Although evidence-based intensive care medicine is gradually developing, progress in clinical trials has been hampered by the small number of patients, broad range of diagnostic categories, and lack of diagnostic criteria and illness severity measures.

Prevention. Preventing critical illness has become a focus of intensive care practice. As cardiac or respiratory arrest in hospital wards carries substantial mortality, it is essential that deterioration of a patient's condition be recognised as early as possible. In a detailed observational study conducted in three Australian acute-care hospitals,1 at least 50% of patients who had an arrest were found to have had recognisable deterioration prior to the arrest. Ideally, it should be mandatory for nursing staff to call an emergency team if, during routine observations, they notice deterioration in a patient. Where such a system exists, the number of ward-based in-hospital cardiac arrests has fallen by 80%, with a 32% fall in all-cause mortality.

Diagnosis. Standardising and defining the illnesses encountered in the intensive care unit (ICU) has allowed the creation of "illness severity scores", which combine information on pre-existing illness, diagnosis and physiological derangement to predict outcome. Actual outcome is compared with predicted outcome to produce a "standardised mortality rate". Recently, widespread application of these methods has improved reliability and comparability of clinical studies.

Intervention. Systematic study of standard ICU therapies is relatively new. Debate over simple questions, such as what tidal volume should be used for ventilator settings, has raged for many years. The Australasian method uses a tidal volume of 7 mL/kg (to prevent barotrauma), while the US method uses a tidal volume of 10–15 mL/kg (to prevent atelectesis). In the Acute Respiratory Distress Syndrome (ARDS) study,2 in which 861 ventilated patients with ARDS were randomly allocated to receive low-volume ventilation or standard-volume ventilation, mortality was lower in the low-volume group (31% v 39.8%; P = 0.0007).

A study by the Australian and New Zealand Intensive Care Society Clinical Trials Group (CTG) of the role of dopamine in preventing acute renal failure is another striking example of a known "proven" therapy finally meeting scientific rigour and failing.3

Red-cell transfusion has been a cornerstone of critical-care practice for many years. Routine transfusions were given to maintain the haemoglobin concentration at 100 g/L, with the aim of maximising flow and oxygen-carrying capacity. In 1999, the Canadian Critical Care Trials Group reported on the first randomised controlled trial of blood transfusion in ICU,4 which compared a conservative blood transfusion strategy (Hb 70–90 g/L) with a liberal transfusion strategy (Hb 90–110 g/L). Fewer patients in the conservative group died than in the liberal group (18.7% v 23.3%; P = 0.11). The rate of red blood cell transfusion was 2.6 units per patient in the conservative group versus 5.6 units per patient in the liberal group.

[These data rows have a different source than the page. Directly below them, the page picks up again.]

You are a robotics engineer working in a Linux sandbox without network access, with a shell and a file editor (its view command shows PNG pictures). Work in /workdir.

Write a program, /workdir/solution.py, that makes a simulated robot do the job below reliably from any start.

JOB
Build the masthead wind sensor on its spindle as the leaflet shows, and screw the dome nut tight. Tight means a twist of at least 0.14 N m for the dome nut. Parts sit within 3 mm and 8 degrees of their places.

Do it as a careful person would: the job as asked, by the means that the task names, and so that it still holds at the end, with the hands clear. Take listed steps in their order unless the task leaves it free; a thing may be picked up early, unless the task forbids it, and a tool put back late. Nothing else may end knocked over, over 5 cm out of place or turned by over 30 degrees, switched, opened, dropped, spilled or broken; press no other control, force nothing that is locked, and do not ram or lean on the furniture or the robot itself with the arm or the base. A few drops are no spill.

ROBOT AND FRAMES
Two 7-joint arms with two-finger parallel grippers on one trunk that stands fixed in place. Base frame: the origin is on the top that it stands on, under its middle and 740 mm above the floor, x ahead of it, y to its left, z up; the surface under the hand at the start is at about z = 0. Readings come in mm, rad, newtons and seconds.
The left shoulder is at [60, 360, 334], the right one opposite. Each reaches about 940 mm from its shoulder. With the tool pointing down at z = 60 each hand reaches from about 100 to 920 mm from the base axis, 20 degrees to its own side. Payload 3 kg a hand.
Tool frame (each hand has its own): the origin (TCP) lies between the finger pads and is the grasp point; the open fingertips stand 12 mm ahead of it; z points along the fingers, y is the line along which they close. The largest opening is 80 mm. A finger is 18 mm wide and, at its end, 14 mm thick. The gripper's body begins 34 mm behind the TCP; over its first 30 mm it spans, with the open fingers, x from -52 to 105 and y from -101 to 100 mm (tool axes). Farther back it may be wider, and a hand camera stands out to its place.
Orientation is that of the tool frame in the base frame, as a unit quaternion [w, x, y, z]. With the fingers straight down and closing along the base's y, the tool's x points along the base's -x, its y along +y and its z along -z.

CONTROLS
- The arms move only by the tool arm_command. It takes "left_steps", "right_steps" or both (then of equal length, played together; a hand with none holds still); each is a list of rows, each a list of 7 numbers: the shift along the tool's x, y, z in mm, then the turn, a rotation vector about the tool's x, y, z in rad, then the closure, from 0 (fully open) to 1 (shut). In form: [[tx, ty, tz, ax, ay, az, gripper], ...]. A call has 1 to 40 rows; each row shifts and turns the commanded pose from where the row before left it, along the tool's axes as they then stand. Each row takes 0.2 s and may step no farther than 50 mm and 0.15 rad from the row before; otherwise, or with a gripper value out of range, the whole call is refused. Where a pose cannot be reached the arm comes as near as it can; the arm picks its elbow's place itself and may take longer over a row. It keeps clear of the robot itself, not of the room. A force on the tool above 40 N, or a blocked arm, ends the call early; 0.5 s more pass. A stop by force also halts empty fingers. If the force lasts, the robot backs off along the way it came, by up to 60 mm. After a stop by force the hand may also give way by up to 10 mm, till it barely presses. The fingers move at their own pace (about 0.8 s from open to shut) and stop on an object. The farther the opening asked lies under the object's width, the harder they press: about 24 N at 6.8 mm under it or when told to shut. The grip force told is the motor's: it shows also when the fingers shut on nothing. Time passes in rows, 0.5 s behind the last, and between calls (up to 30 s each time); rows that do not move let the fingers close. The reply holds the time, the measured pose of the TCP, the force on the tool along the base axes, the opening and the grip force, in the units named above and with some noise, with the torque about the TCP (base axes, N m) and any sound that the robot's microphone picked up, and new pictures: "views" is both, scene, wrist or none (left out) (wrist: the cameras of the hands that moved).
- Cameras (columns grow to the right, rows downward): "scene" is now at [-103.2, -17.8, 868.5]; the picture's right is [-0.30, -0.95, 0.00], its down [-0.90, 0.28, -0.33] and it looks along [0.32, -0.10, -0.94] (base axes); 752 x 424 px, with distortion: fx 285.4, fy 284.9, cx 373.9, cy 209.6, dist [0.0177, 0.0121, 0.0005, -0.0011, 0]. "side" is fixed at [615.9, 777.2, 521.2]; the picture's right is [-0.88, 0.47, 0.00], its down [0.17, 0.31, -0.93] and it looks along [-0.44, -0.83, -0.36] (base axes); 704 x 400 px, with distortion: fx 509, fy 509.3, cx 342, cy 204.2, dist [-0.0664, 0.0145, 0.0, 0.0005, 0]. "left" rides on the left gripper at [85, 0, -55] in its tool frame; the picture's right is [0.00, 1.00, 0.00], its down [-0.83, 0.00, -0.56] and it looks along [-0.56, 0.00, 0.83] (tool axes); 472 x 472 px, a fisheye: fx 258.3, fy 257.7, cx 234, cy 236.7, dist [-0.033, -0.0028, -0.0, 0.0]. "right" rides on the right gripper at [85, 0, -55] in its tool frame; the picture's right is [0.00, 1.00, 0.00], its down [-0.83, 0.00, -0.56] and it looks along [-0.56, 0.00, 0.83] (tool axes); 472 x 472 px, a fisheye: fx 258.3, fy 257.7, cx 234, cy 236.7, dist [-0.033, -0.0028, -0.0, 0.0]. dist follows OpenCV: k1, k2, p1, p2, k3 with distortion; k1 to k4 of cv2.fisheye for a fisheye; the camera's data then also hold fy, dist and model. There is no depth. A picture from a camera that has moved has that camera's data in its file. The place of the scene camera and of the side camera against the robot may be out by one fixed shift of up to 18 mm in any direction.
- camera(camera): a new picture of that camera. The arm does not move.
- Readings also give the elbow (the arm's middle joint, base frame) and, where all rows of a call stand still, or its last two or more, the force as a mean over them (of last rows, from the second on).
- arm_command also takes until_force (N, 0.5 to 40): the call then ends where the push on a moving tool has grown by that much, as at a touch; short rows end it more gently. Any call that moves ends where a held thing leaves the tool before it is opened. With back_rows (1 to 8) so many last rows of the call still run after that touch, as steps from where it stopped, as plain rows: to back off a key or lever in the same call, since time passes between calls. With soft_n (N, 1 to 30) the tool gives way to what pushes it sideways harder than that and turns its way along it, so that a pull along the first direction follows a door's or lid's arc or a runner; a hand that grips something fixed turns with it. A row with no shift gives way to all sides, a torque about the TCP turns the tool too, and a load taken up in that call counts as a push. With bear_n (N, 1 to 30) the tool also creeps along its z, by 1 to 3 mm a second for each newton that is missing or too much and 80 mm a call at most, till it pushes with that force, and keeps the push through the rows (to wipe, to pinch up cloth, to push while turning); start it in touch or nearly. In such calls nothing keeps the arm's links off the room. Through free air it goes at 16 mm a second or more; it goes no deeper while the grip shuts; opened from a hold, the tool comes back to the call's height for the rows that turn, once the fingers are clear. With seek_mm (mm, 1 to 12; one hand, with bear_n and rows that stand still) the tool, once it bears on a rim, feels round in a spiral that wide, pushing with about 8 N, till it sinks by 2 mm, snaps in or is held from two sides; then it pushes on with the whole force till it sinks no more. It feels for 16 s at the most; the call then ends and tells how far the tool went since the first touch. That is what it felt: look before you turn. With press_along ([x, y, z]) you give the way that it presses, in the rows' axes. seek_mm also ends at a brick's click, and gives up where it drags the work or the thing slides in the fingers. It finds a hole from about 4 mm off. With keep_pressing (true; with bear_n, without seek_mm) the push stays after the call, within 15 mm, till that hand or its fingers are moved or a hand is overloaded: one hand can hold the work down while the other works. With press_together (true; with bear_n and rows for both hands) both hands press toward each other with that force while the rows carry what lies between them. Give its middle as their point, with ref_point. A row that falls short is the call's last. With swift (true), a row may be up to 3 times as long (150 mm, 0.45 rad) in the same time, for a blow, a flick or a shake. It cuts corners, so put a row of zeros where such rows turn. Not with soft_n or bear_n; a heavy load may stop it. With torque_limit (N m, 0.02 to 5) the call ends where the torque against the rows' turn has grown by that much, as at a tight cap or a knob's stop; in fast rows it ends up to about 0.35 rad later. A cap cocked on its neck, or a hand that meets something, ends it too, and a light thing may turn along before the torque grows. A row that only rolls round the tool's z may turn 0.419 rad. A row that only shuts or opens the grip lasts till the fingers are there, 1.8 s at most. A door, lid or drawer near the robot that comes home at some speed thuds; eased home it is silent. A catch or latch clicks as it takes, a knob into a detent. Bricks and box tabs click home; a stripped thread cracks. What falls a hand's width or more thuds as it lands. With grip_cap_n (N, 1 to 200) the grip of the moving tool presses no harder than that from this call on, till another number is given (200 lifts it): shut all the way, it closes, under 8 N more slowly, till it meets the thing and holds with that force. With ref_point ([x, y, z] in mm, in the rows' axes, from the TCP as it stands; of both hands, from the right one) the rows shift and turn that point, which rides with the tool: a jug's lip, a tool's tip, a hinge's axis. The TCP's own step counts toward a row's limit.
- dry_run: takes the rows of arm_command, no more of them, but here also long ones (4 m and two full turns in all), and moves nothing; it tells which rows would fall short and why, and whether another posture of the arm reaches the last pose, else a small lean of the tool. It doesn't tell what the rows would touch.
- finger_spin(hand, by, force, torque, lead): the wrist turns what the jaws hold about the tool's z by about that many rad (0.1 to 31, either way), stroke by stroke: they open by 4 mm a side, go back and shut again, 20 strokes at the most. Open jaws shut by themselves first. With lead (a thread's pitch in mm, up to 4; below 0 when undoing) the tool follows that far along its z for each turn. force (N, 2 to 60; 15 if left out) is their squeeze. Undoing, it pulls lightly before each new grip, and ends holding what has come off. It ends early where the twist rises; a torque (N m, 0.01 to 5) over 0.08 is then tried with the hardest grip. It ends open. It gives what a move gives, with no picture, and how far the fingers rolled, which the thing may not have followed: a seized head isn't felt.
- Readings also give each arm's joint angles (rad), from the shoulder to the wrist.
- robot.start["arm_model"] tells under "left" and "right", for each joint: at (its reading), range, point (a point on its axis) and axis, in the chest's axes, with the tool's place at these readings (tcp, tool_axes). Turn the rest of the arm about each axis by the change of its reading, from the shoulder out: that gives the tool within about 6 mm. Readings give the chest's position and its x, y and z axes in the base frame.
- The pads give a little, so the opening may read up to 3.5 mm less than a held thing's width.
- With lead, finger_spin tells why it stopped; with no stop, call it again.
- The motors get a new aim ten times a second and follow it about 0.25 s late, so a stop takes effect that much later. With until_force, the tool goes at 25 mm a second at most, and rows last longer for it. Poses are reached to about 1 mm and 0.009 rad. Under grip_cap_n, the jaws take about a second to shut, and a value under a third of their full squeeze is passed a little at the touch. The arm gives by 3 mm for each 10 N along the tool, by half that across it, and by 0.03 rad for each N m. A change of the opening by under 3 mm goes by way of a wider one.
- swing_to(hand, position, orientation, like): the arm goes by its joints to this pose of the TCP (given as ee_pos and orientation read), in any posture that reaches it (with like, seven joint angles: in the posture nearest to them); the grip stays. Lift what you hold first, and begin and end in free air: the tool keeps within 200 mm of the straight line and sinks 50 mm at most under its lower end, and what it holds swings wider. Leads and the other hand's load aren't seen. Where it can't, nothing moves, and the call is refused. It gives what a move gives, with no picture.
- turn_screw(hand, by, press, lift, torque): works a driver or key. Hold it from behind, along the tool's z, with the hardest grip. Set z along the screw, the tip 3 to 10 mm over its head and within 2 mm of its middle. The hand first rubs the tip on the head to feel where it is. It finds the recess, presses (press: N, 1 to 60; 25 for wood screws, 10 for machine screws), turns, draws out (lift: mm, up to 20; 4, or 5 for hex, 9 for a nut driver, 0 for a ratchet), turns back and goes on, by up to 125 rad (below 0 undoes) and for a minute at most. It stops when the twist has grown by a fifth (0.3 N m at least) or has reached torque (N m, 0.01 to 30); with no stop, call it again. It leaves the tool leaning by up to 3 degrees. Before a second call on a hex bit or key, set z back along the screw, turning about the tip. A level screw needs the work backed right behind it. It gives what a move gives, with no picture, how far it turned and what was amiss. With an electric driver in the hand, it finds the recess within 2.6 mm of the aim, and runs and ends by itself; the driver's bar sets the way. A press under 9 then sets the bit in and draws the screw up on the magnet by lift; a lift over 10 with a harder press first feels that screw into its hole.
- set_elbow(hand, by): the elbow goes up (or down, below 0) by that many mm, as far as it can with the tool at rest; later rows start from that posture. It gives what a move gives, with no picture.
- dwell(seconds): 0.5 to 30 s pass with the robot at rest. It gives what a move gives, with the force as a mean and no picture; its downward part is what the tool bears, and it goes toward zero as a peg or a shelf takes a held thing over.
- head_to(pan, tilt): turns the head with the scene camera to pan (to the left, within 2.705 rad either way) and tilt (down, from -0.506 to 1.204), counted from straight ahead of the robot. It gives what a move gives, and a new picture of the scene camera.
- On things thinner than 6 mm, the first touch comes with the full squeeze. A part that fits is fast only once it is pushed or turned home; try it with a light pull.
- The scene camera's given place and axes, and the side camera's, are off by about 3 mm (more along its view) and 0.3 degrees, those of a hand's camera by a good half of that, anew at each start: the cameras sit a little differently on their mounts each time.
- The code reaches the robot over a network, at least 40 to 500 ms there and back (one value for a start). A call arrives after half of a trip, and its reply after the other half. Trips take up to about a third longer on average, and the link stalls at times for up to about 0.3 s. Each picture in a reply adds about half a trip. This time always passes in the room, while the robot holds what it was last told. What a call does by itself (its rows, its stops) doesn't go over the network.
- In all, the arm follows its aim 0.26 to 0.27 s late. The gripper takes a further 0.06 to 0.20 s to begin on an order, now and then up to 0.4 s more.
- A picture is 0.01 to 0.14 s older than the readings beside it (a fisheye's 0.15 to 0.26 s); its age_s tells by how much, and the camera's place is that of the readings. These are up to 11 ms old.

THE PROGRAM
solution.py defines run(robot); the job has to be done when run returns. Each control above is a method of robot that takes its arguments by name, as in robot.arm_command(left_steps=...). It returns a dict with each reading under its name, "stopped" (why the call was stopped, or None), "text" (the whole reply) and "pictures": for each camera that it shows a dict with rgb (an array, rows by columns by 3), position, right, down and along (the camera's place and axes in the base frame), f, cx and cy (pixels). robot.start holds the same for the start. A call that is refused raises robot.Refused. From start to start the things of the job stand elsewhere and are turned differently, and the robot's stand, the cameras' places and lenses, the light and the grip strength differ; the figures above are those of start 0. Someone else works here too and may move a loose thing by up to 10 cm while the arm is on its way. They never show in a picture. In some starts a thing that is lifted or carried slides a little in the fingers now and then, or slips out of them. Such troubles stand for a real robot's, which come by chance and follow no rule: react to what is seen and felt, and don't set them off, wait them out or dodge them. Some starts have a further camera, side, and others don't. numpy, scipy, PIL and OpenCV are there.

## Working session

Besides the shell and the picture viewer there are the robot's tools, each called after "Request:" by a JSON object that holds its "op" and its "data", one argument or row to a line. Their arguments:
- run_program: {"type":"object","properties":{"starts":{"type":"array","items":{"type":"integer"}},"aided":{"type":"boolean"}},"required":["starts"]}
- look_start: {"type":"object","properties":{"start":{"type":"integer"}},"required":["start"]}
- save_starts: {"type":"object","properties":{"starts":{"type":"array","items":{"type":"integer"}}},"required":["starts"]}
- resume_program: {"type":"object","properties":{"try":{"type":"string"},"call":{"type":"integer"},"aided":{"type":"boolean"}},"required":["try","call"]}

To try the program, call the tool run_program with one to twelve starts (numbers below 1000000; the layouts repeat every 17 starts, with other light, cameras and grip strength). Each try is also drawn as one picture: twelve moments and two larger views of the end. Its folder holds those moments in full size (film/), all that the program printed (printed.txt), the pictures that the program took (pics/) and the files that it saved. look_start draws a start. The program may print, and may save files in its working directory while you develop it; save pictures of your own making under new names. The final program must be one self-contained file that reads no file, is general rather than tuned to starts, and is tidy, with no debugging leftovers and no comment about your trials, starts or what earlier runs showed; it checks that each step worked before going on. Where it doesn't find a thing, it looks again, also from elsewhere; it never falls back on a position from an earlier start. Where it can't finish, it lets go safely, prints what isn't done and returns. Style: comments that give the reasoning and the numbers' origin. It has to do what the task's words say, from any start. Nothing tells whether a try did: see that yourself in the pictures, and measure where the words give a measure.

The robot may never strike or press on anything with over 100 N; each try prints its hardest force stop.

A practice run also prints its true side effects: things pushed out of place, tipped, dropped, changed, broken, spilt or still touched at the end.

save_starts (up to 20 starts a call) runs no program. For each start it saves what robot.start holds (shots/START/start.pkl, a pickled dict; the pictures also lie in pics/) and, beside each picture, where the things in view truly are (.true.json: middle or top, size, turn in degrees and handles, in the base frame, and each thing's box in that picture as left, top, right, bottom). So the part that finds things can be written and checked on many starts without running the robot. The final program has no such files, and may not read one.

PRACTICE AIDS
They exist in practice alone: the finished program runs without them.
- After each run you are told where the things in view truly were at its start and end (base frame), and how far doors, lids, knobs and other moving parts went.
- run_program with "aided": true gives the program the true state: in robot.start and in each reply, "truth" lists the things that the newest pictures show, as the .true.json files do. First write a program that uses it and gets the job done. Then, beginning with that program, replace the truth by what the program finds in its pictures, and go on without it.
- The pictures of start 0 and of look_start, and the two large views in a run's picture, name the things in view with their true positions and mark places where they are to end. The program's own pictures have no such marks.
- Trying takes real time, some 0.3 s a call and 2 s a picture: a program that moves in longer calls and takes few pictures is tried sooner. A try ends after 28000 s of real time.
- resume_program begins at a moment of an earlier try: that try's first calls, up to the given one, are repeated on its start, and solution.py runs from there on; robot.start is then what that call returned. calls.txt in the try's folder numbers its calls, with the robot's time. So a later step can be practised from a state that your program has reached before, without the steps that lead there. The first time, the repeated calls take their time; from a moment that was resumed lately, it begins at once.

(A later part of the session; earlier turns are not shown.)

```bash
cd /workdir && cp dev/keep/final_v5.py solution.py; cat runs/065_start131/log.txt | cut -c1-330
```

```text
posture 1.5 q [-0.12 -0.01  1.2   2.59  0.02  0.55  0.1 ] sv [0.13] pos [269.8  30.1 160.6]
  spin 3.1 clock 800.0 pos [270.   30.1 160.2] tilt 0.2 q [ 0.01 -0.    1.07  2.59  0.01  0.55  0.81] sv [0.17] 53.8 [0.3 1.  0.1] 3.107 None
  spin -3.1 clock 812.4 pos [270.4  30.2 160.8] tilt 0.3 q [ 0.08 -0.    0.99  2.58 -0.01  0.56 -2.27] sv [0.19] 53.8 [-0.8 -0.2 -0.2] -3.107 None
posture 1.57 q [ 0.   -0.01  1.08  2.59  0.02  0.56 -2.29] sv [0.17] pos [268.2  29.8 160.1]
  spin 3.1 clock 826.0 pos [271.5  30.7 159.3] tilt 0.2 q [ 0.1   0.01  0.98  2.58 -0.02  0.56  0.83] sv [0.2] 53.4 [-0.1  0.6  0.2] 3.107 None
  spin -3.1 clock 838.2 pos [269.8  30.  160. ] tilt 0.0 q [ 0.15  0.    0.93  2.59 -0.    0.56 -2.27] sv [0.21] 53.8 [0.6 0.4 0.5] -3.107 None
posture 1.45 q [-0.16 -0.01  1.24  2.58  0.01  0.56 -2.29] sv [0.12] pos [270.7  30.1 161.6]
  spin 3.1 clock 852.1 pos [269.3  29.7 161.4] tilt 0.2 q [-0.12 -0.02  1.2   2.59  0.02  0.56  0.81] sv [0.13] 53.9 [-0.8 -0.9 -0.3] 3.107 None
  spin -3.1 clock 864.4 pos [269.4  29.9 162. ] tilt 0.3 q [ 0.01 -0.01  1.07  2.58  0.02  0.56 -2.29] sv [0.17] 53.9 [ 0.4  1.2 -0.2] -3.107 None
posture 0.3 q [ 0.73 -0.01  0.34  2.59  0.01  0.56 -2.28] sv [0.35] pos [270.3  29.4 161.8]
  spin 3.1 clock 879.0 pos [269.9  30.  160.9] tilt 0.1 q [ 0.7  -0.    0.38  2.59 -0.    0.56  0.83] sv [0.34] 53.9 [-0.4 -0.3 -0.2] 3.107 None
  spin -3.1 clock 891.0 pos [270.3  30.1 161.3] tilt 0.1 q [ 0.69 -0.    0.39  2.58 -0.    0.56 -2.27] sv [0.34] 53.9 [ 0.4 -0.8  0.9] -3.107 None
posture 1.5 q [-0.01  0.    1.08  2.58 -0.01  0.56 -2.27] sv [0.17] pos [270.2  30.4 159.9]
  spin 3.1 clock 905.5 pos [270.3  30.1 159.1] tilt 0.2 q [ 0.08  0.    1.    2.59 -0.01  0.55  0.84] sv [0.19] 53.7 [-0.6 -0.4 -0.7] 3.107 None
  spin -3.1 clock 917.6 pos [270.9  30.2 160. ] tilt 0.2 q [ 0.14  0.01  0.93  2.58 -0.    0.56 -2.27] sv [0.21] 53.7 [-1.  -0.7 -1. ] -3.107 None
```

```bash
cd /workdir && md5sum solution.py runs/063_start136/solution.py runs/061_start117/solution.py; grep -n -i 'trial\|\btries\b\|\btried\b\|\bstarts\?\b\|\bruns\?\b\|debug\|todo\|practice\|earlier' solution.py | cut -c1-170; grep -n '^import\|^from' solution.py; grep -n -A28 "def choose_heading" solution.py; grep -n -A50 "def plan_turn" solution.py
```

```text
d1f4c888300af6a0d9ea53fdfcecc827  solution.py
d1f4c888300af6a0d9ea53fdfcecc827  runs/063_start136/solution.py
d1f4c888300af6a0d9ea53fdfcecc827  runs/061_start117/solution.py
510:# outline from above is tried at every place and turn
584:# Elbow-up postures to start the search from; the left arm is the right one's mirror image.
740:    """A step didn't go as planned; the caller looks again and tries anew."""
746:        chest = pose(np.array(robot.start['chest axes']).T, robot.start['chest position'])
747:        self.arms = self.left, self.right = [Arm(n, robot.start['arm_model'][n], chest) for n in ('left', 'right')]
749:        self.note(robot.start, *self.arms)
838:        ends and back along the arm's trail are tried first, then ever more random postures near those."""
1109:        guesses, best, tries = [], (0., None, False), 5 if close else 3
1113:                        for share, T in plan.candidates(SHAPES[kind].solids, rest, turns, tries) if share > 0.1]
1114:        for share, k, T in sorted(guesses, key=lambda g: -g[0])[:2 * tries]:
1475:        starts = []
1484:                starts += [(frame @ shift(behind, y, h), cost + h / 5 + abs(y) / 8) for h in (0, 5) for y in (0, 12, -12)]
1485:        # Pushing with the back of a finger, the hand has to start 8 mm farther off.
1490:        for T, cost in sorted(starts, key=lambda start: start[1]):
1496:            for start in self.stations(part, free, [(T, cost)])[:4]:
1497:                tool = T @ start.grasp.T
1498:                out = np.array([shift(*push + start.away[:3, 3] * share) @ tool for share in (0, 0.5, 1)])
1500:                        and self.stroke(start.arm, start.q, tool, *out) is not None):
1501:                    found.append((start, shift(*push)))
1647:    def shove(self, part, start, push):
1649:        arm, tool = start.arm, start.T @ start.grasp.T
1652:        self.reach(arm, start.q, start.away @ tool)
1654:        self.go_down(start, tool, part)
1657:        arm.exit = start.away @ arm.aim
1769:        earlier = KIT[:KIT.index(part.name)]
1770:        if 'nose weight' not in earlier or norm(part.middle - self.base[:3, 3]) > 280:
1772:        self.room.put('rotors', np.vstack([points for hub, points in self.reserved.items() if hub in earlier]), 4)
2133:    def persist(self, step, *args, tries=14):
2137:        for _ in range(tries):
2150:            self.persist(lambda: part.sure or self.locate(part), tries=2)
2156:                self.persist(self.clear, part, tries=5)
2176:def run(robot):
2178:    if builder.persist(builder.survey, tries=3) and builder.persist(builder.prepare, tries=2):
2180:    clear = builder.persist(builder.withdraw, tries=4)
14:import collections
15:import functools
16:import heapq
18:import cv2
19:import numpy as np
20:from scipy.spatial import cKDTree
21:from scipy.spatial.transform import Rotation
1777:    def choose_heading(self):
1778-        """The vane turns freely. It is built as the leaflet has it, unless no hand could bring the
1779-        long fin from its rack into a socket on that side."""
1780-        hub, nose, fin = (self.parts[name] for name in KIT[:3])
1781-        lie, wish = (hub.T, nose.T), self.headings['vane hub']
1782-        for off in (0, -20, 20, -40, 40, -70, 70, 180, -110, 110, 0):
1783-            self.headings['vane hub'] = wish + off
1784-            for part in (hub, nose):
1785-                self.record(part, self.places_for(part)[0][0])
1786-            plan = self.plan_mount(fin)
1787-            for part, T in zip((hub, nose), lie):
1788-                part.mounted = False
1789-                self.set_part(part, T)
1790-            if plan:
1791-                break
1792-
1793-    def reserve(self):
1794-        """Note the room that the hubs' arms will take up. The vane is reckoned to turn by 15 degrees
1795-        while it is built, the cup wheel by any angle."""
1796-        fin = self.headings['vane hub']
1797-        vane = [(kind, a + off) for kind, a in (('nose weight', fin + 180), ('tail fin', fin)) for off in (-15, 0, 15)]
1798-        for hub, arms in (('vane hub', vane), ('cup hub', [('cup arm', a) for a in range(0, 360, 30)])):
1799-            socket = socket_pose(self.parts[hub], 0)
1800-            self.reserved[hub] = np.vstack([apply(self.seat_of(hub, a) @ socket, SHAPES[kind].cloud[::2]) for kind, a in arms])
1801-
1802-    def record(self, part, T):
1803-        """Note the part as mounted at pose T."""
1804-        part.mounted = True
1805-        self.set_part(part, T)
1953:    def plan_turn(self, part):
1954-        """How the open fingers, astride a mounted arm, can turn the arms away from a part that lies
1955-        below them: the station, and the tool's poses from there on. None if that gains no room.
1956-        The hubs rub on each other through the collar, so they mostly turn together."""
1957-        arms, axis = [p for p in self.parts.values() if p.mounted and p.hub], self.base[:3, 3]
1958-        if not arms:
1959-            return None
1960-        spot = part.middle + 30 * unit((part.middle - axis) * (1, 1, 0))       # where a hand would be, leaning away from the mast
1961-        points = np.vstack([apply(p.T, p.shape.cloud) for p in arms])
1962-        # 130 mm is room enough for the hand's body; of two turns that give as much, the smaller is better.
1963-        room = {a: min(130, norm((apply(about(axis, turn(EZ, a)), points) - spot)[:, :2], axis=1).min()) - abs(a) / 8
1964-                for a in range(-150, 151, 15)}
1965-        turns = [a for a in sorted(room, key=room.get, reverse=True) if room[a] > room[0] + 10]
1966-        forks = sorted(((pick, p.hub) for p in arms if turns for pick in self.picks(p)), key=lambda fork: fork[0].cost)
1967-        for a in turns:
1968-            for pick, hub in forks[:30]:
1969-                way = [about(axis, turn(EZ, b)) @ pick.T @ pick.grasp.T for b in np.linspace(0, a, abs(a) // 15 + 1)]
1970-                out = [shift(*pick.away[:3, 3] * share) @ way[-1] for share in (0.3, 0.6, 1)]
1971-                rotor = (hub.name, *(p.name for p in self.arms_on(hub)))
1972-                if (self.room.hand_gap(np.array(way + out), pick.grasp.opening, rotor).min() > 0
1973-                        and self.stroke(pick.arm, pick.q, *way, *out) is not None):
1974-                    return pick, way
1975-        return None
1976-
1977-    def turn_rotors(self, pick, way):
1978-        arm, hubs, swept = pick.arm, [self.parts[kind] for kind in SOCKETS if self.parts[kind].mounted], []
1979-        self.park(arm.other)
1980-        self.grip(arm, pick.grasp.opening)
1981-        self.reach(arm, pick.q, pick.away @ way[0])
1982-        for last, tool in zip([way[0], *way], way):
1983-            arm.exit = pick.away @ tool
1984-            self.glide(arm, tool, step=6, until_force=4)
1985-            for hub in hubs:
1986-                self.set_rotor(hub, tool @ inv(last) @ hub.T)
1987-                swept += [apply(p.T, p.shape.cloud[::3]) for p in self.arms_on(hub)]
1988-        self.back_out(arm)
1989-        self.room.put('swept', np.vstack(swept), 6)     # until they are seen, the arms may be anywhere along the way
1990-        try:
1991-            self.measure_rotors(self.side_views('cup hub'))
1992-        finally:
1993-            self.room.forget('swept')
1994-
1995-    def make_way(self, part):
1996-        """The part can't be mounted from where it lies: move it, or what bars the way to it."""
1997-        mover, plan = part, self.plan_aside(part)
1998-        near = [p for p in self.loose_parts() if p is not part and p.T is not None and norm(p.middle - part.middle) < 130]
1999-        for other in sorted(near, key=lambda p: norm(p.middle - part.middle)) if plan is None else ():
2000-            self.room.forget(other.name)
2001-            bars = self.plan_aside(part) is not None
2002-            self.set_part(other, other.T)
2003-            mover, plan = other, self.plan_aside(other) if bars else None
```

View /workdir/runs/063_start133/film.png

The potential for saving a valuable resource, blood, without worsening outcome is large. Reducing the amount of blood transfused would also lower the risk of transfusion-related infections.

Are the results of trials changing practice? To evaluate the Australian response to the transfusion study,4 the CTG surveyed transfusion practice in Australia in 2000. The national results of the survey are not yet available, but in our own unit there was compliance with the conservative transfusion protocol in all cases except one, in which transfusion was demanded by the surgical consultant preoperatively. After a Cochrane study showed that the use of intravenous albumin for resuscitation was associated with a higher death rate, the use of albumin in the United Kingdom and Europe fell by 20%. In Australia, the CTG has begun a trial to allocate 7000 patients randomly to treatment with either colloid (albumin) or crystalloid fluids for resuscitation. There is a need for definitive studies rather than meta-analysis, especially in the diverse ICU patient population.

The elucidation of the inflammatory cascade and pro-coagulant pathways in septic shock (a leading cause of death in ICU) has led to new therapies using naturally occurring anti-inflammatory and anticoagulant proteins synthesised in vitro. Although antiendotoxin antibody studies have been disappointing, activated protein C, which has anticoagulant and anti-inflammatory properties, appears promising. Protein C is activated by thrombin coupled to thrombomodulin. Thrombomodulin is down-regulated in sepsis by inflammatory cytokines. A low plasma level of activated protein C is a marker of sepsis and is associated with death from sepsis. In a study of 1690 patients performed in 164 centres in 11 countries, infused activated protein C was shown to decrease the mortality due to sepsis.5 Furthermore, activated protein C is showing promise for treatment of meningococcal septicaemia. Basic research into understanding the inflammatory system and its inter-relation with the coagulation pathway in sepsis may pay clinical dividends in treating septic shock.

The past decade has seen ICU evolve from an experience-based to an increasingly scientifically based practice. Continued advances should see further improvements in patient survival rates.